Haven Brothers Diner in Providence, Rhode Island is one of the oldest restaurants on wheels in America and was founded in 1893 as a horse-drawn lunch wagon.

==History==
In 1888,
Widowed immigrant Anne Philomena Haven (1842—1912) founded the diner business with the proceeds from her husband Patrick's life insurance policy. The "lunch cart" (as the family called it) was purchased in Worcester, Massachusetts, originally a horse-drawn wagon. Her daughter Catherine Gannon and Catherine's husband Dennis Gannon continued to run the diner with the help of their young sons William and John. Dennis continued to run the business until he sold it to his daughters Catherine, Anne, Tibertus, and Marian. The Haven family finally sold the business in 1953 to the Mollicone family, and later owners included Jack Ferry, and the Giusti family. Every evening at 4:30, the proprietor wheels the 1949 Fred W. Morse diner car (the third wagon in the diner's history) to the corner of Dorrance and Fulton streets next to the Providence City Hall and Kennedy Plaza. After it closes, the diner is wheeled away to Federal Hill.

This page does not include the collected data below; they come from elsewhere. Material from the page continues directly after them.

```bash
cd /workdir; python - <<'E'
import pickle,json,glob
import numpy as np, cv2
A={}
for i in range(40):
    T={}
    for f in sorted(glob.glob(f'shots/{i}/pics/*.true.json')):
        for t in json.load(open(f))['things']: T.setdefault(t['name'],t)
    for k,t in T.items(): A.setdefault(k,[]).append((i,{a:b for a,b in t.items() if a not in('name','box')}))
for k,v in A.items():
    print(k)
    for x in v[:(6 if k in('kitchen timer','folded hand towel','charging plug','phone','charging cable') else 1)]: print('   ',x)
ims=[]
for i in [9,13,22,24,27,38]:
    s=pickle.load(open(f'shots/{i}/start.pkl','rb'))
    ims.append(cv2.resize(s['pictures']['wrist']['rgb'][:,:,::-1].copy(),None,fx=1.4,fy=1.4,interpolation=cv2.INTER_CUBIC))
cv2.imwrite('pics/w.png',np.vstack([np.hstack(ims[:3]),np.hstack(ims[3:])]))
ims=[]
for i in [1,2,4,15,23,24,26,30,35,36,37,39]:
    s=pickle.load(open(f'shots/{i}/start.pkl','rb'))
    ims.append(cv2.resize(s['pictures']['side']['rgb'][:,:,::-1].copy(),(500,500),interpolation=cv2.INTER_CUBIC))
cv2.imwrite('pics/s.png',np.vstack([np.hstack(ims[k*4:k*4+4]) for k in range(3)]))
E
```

Once in its history, Haven Brothers set up shop in a location far from Providence. On April 9, 2008, the diner was brought to Mid-town Manhattan and parked outside the NBC Studios at 30 Rockefeller Plaza for the Today Show. Hosts Meredith Vieira and Matt Lauer had both worked at the NBC 10 studios in Providence, two blocks from Haven Brothers time-honored location beside Providence City Hall; each had chosen it as their favorite old-time diner.

In 2011, the diner was featured on the Travel Channel's Man v. Food Nation, hosted by Adam Richman.